Having understood who the sponsor is, you also need to become aware of how the political system works. Politics can be defined as any activity concerned with the acquisition of power. Company/organisational politics are therefore concerned with the activities of an individual or group of individuals seeking to gain or retain power within an organisation.
The character of some organisations is open, encouraging candid discussion, allowing people to express personal interests and concerns, bringing covert issues into public view, people helping one another to succeed both individually and collectively. Other organisations, often those that claim to be more task-focused, discourage the expression of personal agendas and thereby push politics underground into a covert role.
In large corporates the sheer size and complexity of the client organisation means that the opportunities for its personnel to play politics are enormous. When the organisation is in a stable state, people may constantly be seeking to advance or to preserve their own positions or status. When an organisation is in a state of change, careers may be threatened and new opportunities exist to acquire power, so personal interests are in play. Consultants often brought in to assist an organisation with change, ignore this at their peril.
Any behaviour may or may not be an example of political activity. It all depends on the context. It is a reasonable rule to assume the person is innocent until you start to observe a repeating pattern. Here are some signs to look out for:
• statements being made about other individual’ views and the validity of these views
• selective data being used to prove a point
• minutes of meetings being tailored to suite an individuals viewpoint
• rejection of apparently logical grounds, of reasoned arguments
• personal agendas predominating over corporate agendas
• opinions being stated as factual evidence
• timing meetings so that people cannot be present
• lobbying activity
• pre-emptive actions prohibiting wider debate....
The case study in
There are two questions arising from this case study:
• could the political problems have been avoided?
• should the engagement ever have been commissioned?
The key for the consultant is to recognise these activities are occurring and not to become unwittingly involved. Seek to model a non-political style, being up front about your concerns, needs and interests and providing a climate in which other people can also feel safe to express their true concerns. Transparency of your dealings with the client should result in political damage limitation to yourself.
Finally, it is important to identify whether you are engaging in a highly politically sensitive or politically active organisation. This is one area of risk to be aware of from the outset.
If clients never had any problems, the consultancy industry would probably not exist. These problems, or issues, can manifest themselves in a variety of ways capable of a variety of solutions. But if the client is unable to find a solution, it follows that, by undertaking to find one, the consultant is taking a risk: the risk of failing to do so.
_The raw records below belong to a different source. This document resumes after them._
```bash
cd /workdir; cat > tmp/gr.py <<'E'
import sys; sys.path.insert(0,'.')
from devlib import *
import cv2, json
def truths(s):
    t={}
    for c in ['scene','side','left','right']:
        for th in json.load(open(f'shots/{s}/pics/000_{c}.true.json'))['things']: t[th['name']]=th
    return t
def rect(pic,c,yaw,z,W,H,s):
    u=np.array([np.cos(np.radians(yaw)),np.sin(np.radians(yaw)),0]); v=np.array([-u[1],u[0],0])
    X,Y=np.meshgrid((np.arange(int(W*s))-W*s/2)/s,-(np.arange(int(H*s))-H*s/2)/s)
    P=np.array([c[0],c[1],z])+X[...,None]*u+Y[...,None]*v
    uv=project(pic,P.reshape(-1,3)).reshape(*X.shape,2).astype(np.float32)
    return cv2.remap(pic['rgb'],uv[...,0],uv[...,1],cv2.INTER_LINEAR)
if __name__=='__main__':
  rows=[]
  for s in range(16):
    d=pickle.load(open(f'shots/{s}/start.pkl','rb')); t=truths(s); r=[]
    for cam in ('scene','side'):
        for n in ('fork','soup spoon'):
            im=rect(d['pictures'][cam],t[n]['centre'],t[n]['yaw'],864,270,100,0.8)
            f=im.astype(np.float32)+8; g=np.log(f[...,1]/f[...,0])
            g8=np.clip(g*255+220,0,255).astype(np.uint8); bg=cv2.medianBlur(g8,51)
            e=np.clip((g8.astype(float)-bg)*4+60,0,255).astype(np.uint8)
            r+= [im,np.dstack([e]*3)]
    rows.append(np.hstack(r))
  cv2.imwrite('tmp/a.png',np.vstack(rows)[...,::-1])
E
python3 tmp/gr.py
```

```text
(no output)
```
It also follows that the more difficult the problem, the greater the risk in undertaking to resolve it. It can also be argued that the greater the problem, the more a client may be willing to pay for its solution. If a consultancy practice wishes to undertake higher value added engagements, it is likely to expose itself to greater risk.
The complexity of larger organisations and the sheer size of their operations lead to the likelihood of issues being of a greater magnitude and the associated risk. Risk management is therefore a real necessity. It should not be seen as a reason for not undertaking a piece of work but rather as a means of enabling the work to be performed. The only way to completely avoid risk is not to undertake the work at all - but revenues will suffer!
The key to good risk management is an early assessment of where the risks may occur. Once identified, these risks may then be managed. It may be helpful to classify risk into five main categories:
Some CLIENTS may possess attributes that will cause a consultancy to decline undertaking any work for them. Examples could include any organisation suspected of illegal activities eg money laundering, operating in a war zone, having the potential of conflict of interest with another client etc. In the majority of cases however, the risks will be capable of being managed.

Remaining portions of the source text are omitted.